Manufacturer Abbott plans to resume production of its infant formula amid a national shortage, but says it could take up to 10 weeks before it hits shelves.
The company reached an agreement Monday with Food and Drug Administration (FDA) regulators on steps to reopen its Sturgis, Michigan plant after it was temporarily closed due to product safety concerns.
“Following FDA approval, Abbott could restart the site within two weeks; from the time of the restart, it would take six to eight weeks before the product hits the shelves,” a company statement read. .
The company added that the Centers for Disease Control and Prevention “concluded their investigation without finding a link between Abbott formulas and childhood illnesses.”
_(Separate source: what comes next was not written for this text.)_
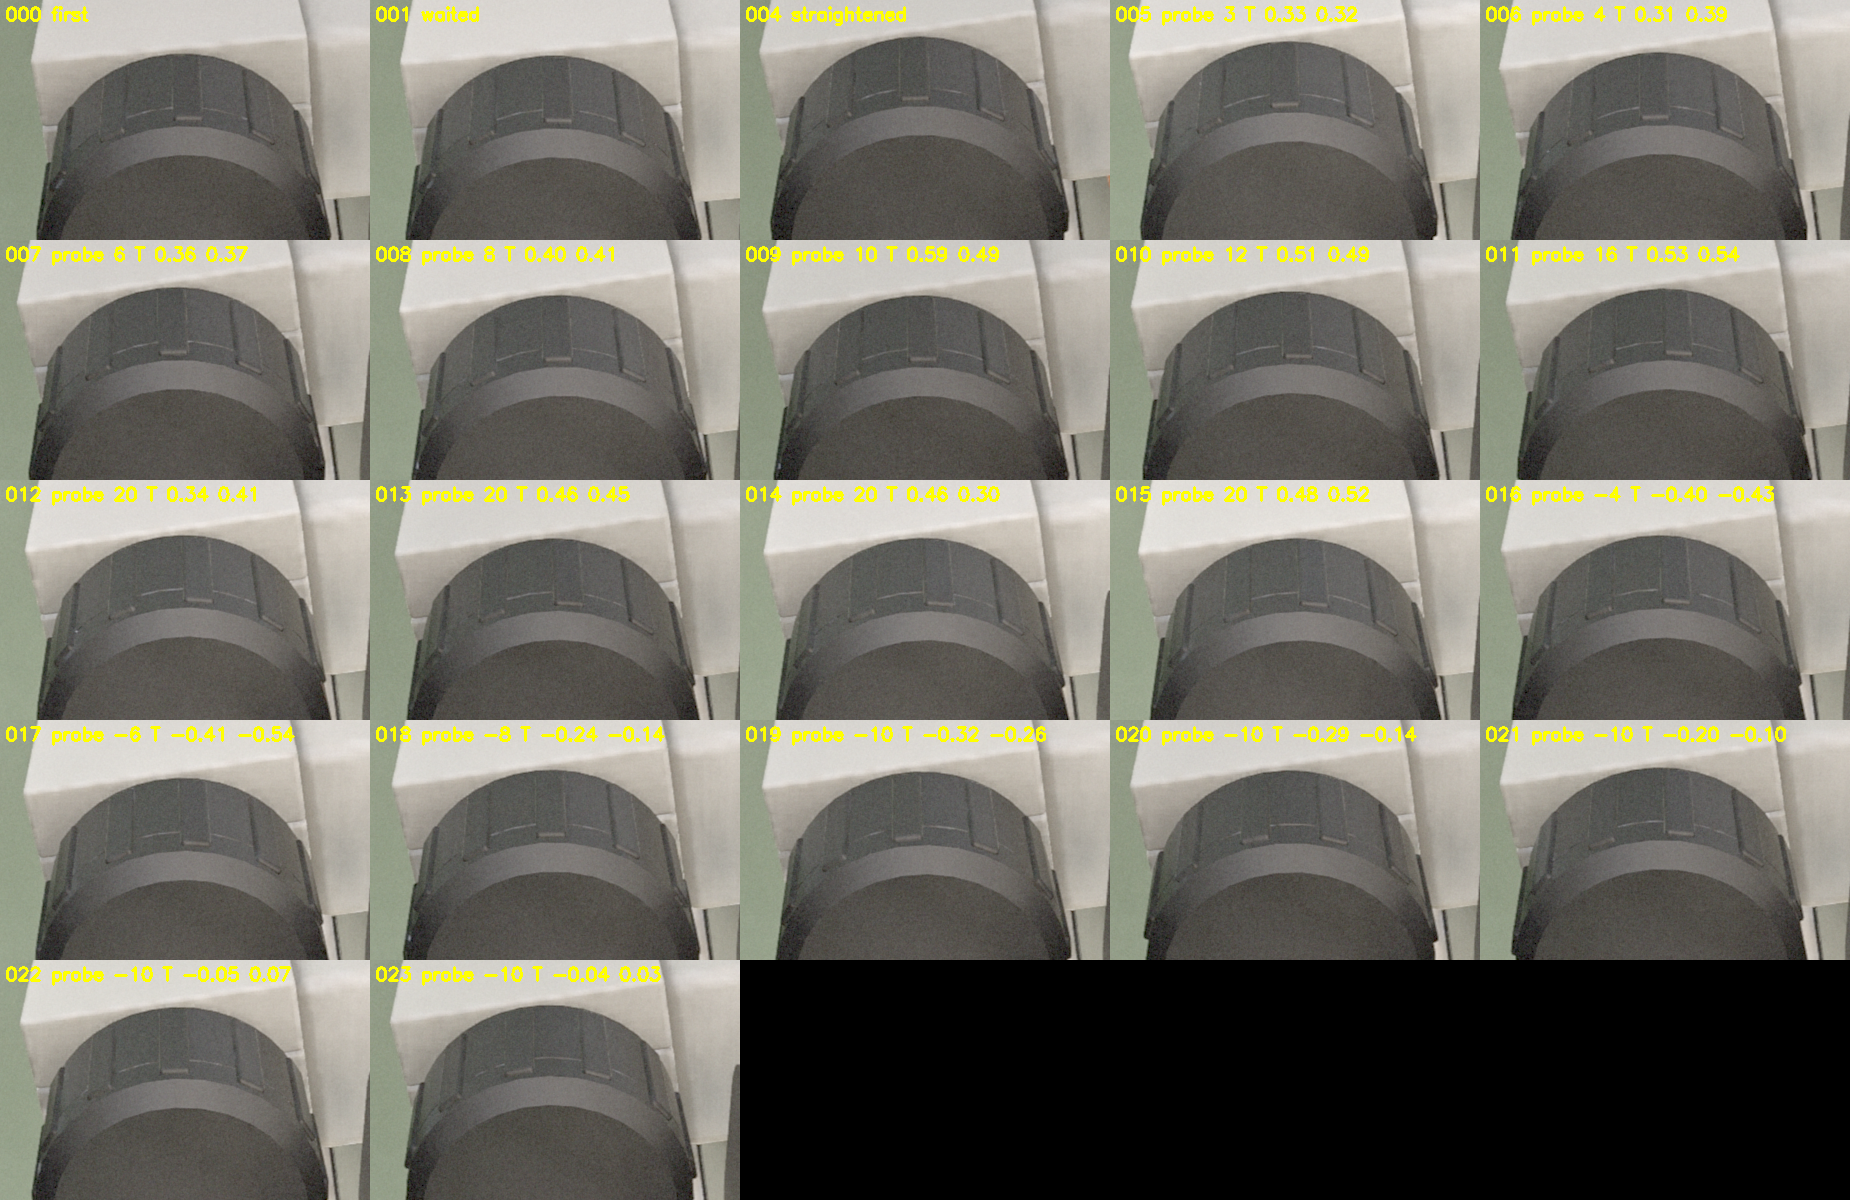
The FDA also announced that additional steps were being taken to address supply chain issues, saying it was trying to make it easier for foreign manufacturers to ship more formulas into the country.
FDA Commissioner Robert Califf said: “The FDA expects the steps and actions it is taking with infant formula manufacturers and others will mean that more and more supplies is on the way, or on store shelves, in the future.”
The infant formula shortage – which has left parents panicking with empty shelves – was triggered in part by Abbott’s February recall of several of its brands. The move came amid an investigation sparked by fears that bacteria, which had been linked to illnesses and deaths in babies, may have been present in the products.
Formula production ceased as the company was investigated over safety concerns. The company’s voluntary recall included the brands Similac, Alimentum and EleCare, all of which were manufactured at the company’s Sturgis site.
Stores such as CVS and Walgreens then rationed their stock supply as demand grew for fewer products. Supply chain issues caused by COVID-19 disruptions exacerbated the problem, and many stores reported being completely sold out. Abbott is one of four companies that produce about 90% of infant formula in the country, with its brands accounting for nearly half of the market.
FDA inspectors carried out a six-week inspection of Abbott’s factory in Sturgis and in March released a list of issues it demanded be fixed before the factory reopened, such as sanitary standards on site.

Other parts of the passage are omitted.